There was a real Henry Drummond (1851-1897), by the way, a Scottish evangelist and theistic evolutionist whose Social Darwinist opinion of the poor as biologically parasitical is criticized by C. Zimmer (2000e, 17-19). A parenthetical note on chronological precision here: antievolutionary biophysicist Cornelius Hunter (2003, 114) referred to “The eighteenth-century theologian Henry Drummond.” Of course he might have got him confused with the Henry Drummond (1786-1860) who was an MP and founder of the Catholic Apostolic Church, but his dates would have him more properly belonging to the 19th century too.

Creationist lawyer Wendell Bird (1989, Vol. 2, 334-335) showed a far broader disinterest in the finer points of chronology in his astonishingly repetitive tome The Origin of Species Revisited when he touched on the topic of Old Earth creationism, listing Harry Rimmer (1890-1952), Douglas Dewar (1875-1957) and George McCready Price (1870-1963) as coming from “the early nineteenth century.” Bird may never have realized his own mistake because he didn’t stop to put dates to these folk, but see Numbers (1992, 60, 73, 94, 141) for their particulars.

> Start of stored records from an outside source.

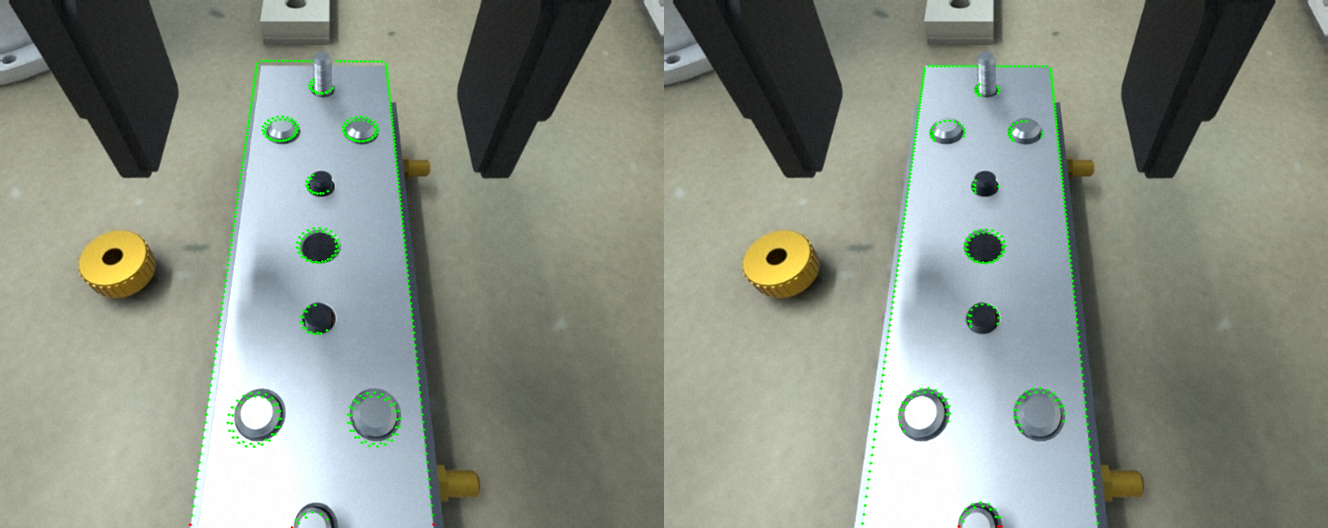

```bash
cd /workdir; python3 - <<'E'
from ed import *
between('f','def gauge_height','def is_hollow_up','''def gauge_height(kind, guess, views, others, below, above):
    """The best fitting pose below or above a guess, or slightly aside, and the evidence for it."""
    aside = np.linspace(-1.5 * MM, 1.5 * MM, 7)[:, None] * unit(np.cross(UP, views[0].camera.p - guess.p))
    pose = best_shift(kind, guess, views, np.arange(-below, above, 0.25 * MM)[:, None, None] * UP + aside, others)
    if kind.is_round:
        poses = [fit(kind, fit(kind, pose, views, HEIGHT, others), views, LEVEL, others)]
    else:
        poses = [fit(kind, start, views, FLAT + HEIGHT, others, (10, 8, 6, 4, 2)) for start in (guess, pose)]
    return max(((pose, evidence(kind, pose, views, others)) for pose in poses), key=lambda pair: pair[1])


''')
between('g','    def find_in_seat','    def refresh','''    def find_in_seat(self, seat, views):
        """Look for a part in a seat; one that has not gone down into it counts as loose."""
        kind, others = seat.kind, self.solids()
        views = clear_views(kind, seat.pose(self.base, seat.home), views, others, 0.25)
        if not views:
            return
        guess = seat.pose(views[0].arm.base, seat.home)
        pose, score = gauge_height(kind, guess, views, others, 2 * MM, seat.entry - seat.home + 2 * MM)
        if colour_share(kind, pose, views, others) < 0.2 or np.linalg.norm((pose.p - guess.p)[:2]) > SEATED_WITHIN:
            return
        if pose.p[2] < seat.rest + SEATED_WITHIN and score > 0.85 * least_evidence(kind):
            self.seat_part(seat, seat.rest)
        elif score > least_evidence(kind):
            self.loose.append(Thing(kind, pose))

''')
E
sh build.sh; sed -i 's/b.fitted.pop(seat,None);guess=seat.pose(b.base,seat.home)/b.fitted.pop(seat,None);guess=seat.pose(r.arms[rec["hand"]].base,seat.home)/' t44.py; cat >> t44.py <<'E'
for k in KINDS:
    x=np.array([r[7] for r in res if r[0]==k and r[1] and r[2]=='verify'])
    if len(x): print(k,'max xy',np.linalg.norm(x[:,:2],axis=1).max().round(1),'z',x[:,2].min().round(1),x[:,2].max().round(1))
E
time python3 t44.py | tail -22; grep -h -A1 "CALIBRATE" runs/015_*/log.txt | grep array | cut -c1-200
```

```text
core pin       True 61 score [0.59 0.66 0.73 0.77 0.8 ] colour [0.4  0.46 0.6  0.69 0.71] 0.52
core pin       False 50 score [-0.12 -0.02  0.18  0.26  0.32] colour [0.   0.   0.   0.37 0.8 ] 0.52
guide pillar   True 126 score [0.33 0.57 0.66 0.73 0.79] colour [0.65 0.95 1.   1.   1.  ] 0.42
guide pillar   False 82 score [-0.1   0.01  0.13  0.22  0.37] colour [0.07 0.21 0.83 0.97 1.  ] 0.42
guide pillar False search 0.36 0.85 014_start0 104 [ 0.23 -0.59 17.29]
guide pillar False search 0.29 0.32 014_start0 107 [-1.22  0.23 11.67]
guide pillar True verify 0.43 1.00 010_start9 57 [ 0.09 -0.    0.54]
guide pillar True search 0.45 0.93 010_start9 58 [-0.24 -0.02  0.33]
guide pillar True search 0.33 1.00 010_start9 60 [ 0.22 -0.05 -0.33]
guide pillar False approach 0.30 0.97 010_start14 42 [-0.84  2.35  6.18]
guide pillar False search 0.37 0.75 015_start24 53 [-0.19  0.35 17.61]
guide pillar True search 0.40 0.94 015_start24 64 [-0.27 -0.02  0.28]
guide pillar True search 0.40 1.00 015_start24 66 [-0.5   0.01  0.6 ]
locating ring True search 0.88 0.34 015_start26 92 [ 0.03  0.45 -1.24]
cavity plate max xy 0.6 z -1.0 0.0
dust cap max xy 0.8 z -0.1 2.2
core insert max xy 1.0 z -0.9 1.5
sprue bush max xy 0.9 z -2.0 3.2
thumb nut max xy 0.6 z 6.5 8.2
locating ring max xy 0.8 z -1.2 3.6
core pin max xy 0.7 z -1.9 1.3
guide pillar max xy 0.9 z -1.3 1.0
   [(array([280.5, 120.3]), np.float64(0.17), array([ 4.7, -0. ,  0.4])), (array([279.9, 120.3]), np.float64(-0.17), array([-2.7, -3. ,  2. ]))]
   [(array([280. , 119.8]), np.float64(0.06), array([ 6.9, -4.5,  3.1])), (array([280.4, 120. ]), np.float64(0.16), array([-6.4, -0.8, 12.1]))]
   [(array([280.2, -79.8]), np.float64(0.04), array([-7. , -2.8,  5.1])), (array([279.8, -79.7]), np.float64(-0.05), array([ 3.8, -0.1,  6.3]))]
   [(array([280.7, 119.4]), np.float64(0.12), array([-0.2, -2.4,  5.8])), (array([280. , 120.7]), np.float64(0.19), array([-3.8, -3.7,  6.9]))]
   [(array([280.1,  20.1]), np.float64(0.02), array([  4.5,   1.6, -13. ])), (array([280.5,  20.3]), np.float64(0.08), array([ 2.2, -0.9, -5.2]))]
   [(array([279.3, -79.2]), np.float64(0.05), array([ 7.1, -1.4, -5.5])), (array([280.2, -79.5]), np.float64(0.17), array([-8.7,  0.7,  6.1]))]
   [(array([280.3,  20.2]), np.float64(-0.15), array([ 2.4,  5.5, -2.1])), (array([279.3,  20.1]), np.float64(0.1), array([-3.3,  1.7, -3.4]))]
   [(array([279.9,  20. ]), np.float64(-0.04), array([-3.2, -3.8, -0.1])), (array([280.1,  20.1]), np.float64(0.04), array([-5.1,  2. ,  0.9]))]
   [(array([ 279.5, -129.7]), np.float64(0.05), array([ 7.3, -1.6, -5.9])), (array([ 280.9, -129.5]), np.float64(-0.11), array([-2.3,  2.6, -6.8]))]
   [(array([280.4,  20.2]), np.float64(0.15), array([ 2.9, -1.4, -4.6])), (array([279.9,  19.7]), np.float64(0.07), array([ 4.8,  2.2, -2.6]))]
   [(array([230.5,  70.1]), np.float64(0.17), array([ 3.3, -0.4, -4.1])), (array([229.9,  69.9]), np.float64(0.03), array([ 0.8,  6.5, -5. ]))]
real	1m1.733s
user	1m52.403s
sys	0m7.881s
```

Price, of course, was a prickly defender of Young Earth creationism through most of his career. Evidently caught in his own temporal backwash, Bird went on to drag William “Lord Kelvin” Thomson (1824-1907) and Philip Henry Gosse (1810-1888) into the eighteenth century.

While we’re on the subject of getting the historical base straight, I must give a nod to the Reverend D. James Kennedy (1930-2007), whose Coral Ridge Ministry radio and television broadcasts from Florida promoted both YEC and ID advocates with great enthusiasm for many years. In his apologetic book, Skeptics Answered: Handling Tough Questions About the Christian Faith, Kennedy (1997, 95) referred to “one of the most famous historians, writers, and skeptics of the first half of this century—H. G. Wells, who wrote the famous Outlines of History. Probably best known for his science fiction and movie directing, he was, by profession, a historian as well as a very outspoken skeptic of Christianity.”

While Herbert George Wells (1866-1946) did supply a penetrating screenplay for the 1935 science fiction classic Things to Come (directed by William Cameron Menzies), it was Orson Welles (1915-1985) who was the one actually known for film directing. Kennedy may have slipped a name association cog here (as Cleone Weigand did when morphing Jack Parr into Jack Carson in section 1.3 above) because of Welles’ famous radio broadcast of the other Wells’ The War of the Worlds that scared the pants off Depression-era Americans in 1938. Kennedy’s memory glitch reminded me of the creationist children’s book that Stephen Jay Gould (2002a, 988) commented on, where a picture of robber baron Jay Gould (no relation) had been used to illustrate him!